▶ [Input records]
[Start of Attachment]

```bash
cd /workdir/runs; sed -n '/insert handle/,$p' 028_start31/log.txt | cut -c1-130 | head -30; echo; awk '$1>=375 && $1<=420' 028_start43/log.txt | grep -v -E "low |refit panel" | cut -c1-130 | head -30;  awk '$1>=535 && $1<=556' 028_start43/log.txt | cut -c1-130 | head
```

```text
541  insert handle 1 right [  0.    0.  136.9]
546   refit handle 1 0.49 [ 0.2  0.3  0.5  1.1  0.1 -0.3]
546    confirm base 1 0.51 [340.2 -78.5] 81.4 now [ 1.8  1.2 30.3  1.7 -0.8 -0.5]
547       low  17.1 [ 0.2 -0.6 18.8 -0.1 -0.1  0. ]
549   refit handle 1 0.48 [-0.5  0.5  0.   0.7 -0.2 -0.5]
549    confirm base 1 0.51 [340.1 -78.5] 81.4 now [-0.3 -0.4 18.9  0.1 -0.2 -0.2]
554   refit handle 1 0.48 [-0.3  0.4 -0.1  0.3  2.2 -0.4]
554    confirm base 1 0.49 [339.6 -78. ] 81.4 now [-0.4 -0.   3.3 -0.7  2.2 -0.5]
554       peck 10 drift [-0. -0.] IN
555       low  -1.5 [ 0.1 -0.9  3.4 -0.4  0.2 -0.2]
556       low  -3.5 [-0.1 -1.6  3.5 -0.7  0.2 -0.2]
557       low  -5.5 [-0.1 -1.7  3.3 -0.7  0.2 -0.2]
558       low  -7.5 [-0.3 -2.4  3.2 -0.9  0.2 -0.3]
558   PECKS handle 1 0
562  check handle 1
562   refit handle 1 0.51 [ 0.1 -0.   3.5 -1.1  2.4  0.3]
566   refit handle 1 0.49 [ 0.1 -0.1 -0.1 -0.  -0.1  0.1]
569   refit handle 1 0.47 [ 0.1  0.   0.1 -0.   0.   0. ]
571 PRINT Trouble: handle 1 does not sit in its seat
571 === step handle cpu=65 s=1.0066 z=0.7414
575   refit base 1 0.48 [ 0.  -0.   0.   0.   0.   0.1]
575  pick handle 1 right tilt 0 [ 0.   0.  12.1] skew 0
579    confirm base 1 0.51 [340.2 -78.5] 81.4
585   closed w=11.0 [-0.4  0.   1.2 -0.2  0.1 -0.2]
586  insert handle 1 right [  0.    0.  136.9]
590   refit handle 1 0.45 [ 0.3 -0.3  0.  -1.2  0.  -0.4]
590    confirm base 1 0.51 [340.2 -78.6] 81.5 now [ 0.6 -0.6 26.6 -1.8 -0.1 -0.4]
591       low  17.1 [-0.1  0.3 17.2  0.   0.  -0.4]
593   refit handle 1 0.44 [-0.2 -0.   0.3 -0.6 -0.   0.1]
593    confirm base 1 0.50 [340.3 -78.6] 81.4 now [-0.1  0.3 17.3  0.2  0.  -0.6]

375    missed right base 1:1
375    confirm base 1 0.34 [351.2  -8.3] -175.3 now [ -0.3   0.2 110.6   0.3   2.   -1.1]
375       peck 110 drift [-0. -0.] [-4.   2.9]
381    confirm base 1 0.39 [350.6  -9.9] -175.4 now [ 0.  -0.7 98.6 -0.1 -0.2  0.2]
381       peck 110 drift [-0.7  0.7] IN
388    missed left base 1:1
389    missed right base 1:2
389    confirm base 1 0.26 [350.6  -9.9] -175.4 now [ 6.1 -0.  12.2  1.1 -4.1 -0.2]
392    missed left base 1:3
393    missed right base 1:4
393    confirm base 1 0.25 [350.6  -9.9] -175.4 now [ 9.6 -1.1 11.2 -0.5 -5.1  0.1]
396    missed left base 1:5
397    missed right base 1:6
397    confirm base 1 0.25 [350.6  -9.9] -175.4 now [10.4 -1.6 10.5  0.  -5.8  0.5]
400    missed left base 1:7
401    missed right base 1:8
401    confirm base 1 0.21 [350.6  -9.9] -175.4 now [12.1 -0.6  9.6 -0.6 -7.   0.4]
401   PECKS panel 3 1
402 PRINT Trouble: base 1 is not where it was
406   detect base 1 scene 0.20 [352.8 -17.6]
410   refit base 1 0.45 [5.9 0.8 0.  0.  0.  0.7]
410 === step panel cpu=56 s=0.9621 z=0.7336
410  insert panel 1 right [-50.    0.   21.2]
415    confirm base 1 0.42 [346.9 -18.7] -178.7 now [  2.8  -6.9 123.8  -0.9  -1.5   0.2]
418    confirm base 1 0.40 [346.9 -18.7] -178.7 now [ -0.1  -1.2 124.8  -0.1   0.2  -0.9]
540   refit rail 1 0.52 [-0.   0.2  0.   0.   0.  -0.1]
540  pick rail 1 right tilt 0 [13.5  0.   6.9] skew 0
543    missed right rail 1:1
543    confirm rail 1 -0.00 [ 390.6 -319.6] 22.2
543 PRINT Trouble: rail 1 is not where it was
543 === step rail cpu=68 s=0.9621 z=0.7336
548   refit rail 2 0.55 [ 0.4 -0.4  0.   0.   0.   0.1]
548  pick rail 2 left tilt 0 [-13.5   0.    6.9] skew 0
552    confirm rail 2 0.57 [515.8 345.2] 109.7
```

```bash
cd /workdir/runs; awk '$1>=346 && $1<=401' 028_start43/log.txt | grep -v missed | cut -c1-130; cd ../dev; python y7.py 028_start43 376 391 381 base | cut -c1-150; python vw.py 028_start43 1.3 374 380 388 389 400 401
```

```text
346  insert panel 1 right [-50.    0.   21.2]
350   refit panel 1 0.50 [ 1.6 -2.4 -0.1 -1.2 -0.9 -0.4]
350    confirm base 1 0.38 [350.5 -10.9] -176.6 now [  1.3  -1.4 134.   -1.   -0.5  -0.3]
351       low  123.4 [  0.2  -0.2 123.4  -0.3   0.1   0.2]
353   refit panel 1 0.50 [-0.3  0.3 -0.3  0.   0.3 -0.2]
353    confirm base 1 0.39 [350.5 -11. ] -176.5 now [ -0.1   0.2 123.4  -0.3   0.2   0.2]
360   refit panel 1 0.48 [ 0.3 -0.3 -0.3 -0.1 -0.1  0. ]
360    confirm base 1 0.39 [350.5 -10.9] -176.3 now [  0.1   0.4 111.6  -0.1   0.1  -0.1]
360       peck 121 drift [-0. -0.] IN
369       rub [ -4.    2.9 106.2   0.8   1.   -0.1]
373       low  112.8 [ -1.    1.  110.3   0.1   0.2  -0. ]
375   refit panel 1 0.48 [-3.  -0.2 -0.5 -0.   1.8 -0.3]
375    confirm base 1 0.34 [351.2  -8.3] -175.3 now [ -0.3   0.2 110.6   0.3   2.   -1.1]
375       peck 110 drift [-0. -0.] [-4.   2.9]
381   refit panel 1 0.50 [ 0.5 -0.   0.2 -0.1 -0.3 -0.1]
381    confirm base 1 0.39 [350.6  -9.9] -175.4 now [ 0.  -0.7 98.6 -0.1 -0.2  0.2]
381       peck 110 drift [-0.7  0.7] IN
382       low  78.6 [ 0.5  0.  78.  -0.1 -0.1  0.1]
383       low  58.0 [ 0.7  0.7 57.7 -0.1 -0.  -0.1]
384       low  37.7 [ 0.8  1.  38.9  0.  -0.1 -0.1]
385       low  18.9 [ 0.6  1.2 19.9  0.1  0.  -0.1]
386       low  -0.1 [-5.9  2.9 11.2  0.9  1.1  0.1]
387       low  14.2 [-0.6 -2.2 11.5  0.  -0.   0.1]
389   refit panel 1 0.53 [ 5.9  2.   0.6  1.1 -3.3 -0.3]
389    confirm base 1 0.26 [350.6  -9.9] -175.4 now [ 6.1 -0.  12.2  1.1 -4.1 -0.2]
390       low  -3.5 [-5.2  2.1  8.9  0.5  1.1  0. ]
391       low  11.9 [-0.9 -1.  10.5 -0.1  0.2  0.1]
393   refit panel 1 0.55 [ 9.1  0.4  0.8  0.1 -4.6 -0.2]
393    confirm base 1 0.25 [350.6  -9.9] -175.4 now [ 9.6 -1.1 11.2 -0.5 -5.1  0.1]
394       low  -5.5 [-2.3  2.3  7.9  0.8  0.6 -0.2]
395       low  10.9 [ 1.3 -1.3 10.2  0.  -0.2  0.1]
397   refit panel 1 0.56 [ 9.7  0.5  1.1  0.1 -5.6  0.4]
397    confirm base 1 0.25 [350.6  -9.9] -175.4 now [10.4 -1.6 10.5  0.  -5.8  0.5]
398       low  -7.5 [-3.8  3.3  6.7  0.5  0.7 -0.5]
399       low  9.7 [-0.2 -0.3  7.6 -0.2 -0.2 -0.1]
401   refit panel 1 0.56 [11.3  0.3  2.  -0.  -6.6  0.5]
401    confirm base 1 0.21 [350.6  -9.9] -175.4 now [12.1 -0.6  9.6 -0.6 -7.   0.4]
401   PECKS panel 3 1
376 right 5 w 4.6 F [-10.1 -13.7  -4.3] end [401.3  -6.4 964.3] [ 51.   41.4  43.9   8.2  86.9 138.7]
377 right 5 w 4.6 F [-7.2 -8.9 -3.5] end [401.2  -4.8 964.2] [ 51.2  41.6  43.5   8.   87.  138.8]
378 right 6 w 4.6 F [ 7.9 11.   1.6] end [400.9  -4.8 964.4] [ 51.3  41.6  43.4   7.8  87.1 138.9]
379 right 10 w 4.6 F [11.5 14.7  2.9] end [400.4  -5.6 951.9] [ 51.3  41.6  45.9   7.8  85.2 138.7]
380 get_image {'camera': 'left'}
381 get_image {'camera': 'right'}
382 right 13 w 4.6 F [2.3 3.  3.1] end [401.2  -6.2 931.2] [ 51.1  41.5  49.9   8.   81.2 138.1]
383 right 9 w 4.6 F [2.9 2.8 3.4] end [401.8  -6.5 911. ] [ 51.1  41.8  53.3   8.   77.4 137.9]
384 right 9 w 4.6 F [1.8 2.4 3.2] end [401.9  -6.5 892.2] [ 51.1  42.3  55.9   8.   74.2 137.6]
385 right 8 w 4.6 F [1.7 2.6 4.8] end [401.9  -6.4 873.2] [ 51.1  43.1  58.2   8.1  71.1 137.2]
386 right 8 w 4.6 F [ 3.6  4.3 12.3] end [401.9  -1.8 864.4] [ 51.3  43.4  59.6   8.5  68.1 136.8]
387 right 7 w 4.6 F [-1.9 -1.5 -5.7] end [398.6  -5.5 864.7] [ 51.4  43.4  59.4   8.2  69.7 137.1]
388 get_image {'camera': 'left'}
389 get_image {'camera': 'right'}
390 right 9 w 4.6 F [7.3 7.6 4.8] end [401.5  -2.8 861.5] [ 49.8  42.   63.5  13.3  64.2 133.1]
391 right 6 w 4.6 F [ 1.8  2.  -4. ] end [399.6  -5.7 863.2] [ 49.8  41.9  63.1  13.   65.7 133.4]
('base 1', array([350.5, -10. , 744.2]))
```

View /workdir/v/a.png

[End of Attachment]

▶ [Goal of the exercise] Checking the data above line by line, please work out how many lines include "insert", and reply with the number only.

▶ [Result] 5